Lala’s whole body deflated a little.
“Way to ruin my buzz, Auntie. I stopped after the whole James-has-a-new-girlfriend-and-it’s-not-me fiasco. I haven’t even sent an e-mail that consists of much more than ‘Busy, can’t write much now’ to Theo. I think I’ve lost my joie. For vivre at any rate or, dare I say it, even for sex. I mean, sure, I can still flirt a good show at a wedding, but if it were to come right down to it, I don’t think I’m up for—”
“Nonsense,” Geraldine huffed. “Stop talking crazy. It’s like riding a bicycle. You’ll be up on that seat again in no time.”
“You sound bizarrely confident in that prediction, Auntie Nostradamus.”
“Let’s just say I have a hunch that good things are right around the corner.”
Geraldine waved to Stephanie and Chuck, who were on the opposite side of the dance floor trying to waltz.
“Stephanie! Chuck, dear!”
The two of them scurried over to Geraldine and Lala and stood before them bobbing their heads in unison.
“It’s just after eight o’clock,” Geraldine told them.
“We know,” Stephanie leaned in and whispered.
“We’ve been checking,” Chuck said, his head next to his wife’s and his voice just as low. “We didn’t want to say anything.”
Lala watched them as they bounced out of the courtyard without saying another word. She shook her head to clear her focus.
“They are so nutty, those two. Adorably nutty. Do you know what that was all about?”
“No clue,” Geraldine said. “Let’s get back out there.”
Helene joined them at the bar before they could return to the dance floor.
“Where’s Clark?” Lala asked.
“Bathroom.”
“Good, because I’ve been wanting to accost you about the bouquet, but I didn’t want to do it in front of him, and there hasn’t been a moment that you two haven’t been joined at the lips since Rabbi Denise pronounced your father and Geraldine husband and wife. Listen, technically I think you should just let me have the bouquet. As a gesture of gratitude for hooking you up with Clark.”

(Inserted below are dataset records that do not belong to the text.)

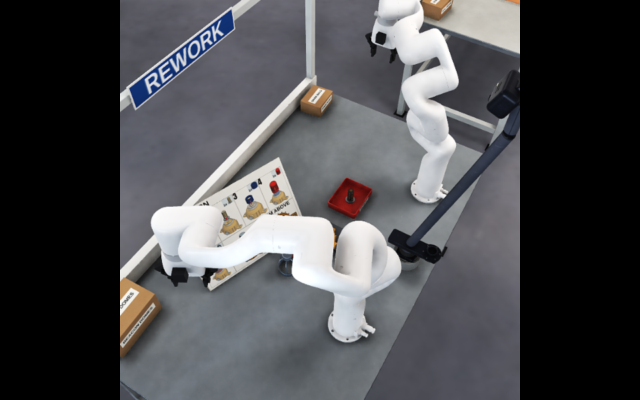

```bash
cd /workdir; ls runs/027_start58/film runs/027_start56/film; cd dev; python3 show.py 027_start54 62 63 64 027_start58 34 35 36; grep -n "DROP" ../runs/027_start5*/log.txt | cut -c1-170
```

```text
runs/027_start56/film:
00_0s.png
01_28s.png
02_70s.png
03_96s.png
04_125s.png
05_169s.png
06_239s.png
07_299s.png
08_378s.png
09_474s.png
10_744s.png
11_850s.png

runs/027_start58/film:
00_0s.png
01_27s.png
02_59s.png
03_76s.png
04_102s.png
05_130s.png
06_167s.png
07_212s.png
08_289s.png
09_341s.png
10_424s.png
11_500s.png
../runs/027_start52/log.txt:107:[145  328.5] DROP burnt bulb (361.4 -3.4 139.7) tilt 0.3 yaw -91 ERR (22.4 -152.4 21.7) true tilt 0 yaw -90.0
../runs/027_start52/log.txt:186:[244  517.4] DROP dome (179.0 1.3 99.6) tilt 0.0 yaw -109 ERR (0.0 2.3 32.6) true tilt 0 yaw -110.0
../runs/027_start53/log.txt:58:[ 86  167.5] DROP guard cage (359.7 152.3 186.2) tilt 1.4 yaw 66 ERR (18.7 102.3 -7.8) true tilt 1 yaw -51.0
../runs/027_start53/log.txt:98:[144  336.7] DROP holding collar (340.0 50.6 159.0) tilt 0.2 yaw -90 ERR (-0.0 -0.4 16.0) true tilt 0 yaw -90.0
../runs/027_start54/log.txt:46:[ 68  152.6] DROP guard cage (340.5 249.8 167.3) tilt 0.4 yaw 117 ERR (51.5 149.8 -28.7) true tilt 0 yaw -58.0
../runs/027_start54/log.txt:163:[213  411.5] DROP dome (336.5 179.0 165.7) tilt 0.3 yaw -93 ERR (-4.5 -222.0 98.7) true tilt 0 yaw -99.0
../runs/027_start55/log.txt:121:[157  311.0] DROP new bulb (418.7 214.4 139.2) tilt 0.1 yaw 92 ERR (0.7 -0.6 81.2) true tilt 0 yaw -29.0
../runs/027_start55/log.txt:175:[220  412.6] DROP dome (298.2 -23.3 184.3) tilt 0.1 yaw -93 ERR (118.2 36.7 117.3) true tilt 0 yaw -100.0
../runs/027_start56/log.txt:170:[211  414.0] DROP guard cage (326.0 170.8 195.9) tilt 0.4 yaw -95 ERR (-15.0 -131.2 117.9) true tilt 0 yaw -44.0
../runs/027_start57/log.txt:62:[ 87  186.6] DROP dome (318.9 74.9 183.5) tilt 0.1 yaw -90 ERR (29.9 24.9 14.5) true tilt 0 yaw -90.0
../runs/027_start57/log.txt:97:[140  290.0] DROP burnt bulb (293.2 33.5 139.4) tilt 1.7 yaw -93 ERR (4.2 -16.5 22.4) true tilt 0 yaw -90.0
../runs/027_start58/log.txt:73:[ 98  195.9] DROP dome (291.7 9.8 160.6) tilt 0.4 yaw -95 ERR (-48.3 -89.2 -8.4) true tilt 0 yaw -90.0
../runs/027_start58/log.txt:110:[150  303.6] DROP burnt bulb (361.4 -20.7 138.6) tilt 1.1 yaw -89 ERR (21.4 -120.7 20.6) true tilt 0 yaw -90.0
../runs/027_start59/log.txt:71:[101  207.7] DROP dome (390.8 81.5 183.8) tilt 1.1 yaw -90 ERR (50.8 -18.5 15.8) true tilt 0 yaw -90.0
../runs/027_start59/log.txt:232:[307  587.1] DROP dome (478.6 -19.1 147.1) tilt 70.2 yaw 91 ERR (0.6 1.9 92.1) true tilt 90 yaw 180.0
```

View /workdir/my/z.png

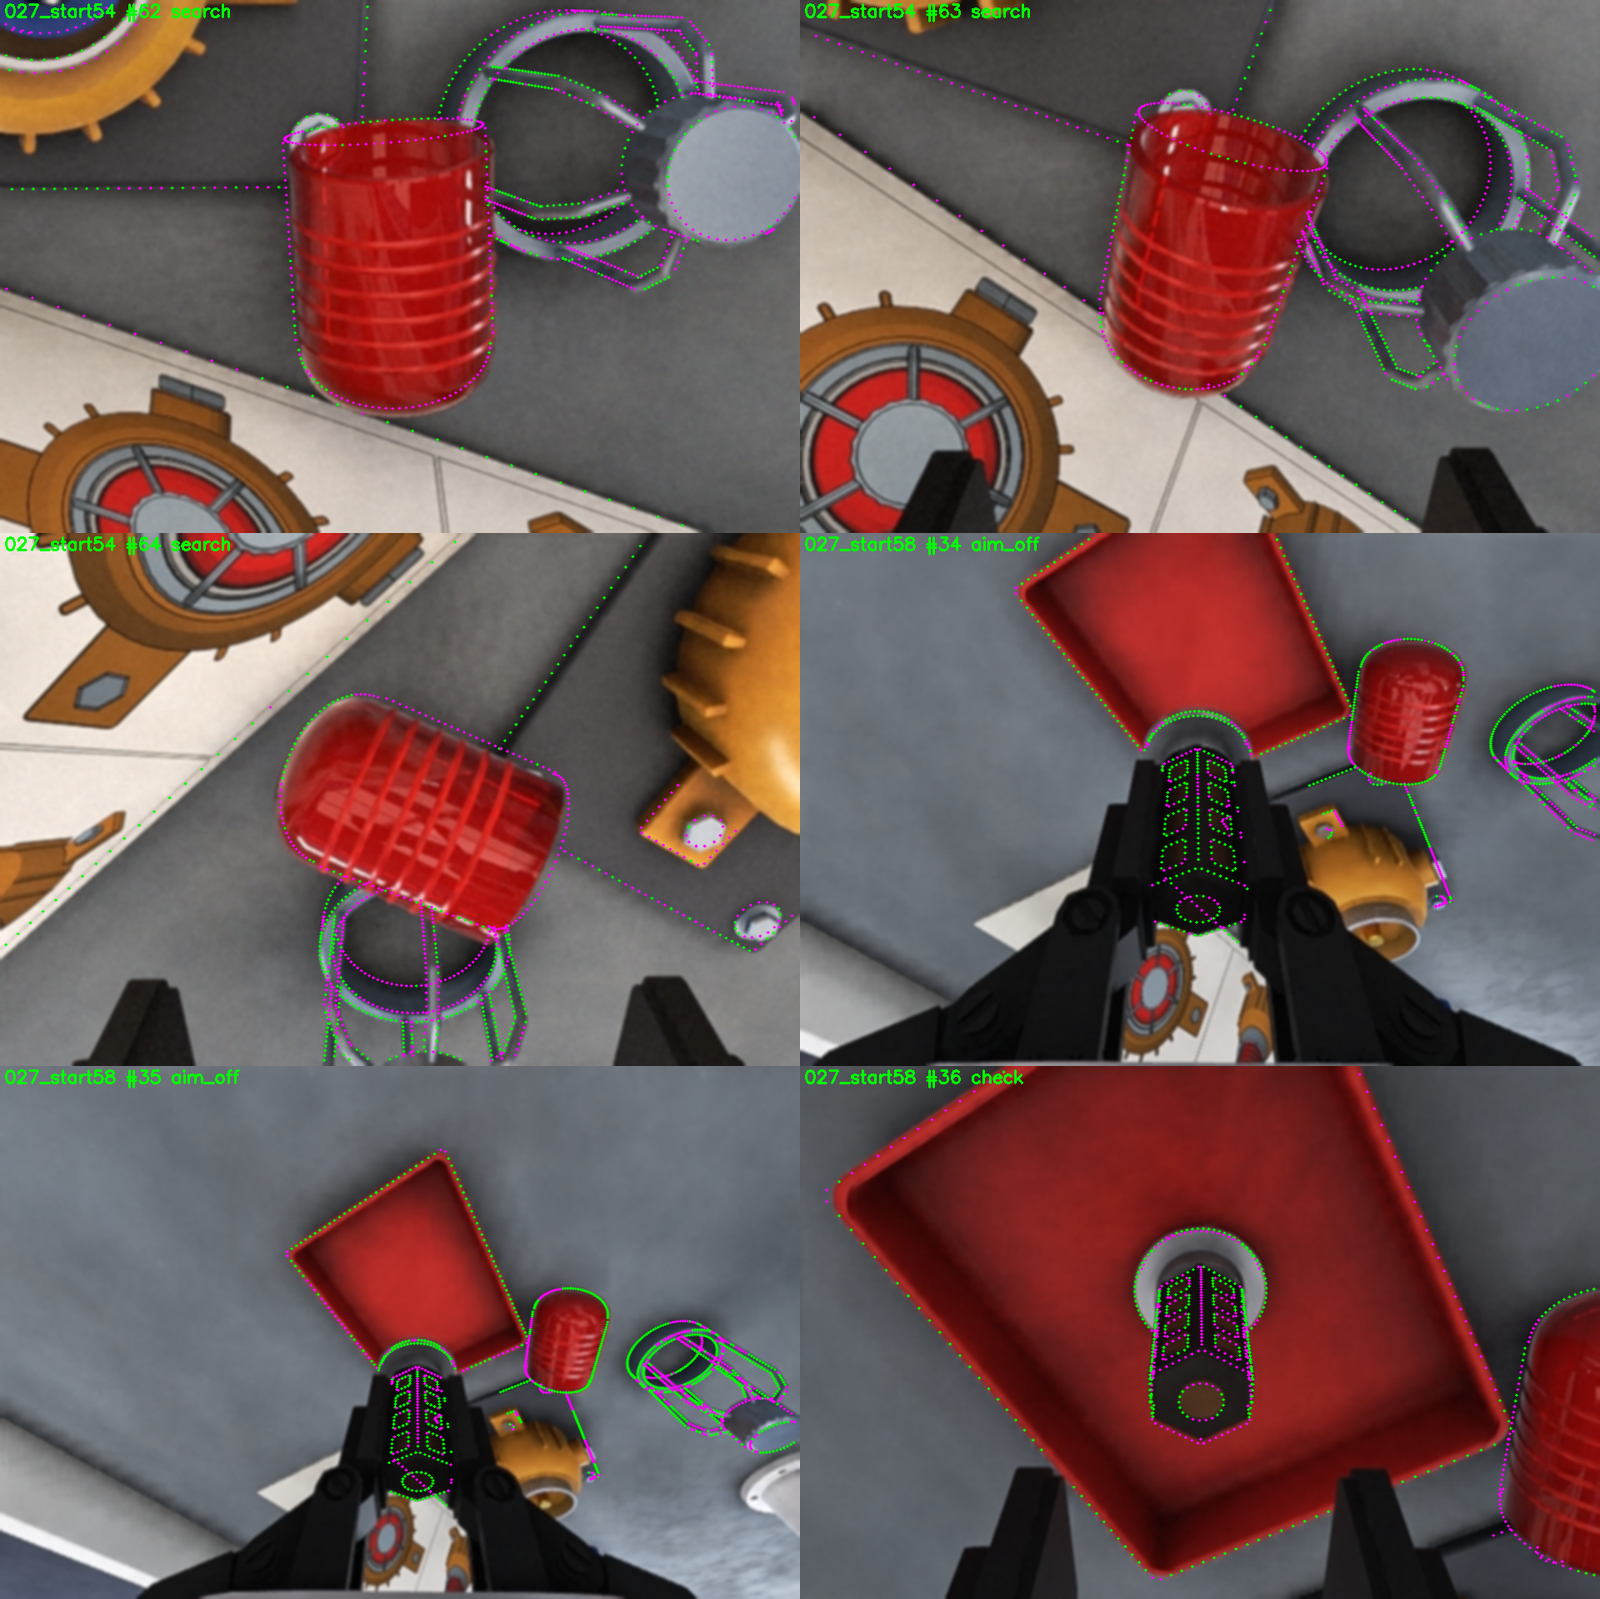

Helene furrowed her brow and wrinkled her nose. She seemed to be fighting a mighty internal battle. At last, she exhaled.
“You’re right. It’s yours.”
“Ha ha! Sucka!” Lala crowed. “Hadja goin’. Look, since I don’t have a boyfriend, I’ve decided I’m going to leave the bouquet for you. With my affection and my best wishes.”
Helene moved to hug Lala, but she stopped herself midgesture.
“That’s not a ploy is it? To get me off my guard and the next thing I know I’m on the ground with your foot on my neck and the bridal bouquet in your sweaty little paws?”
“Oooh, nice narration,” Lala said. “You better use that in one of your books, because if you don’t, I swear I’m gonna.”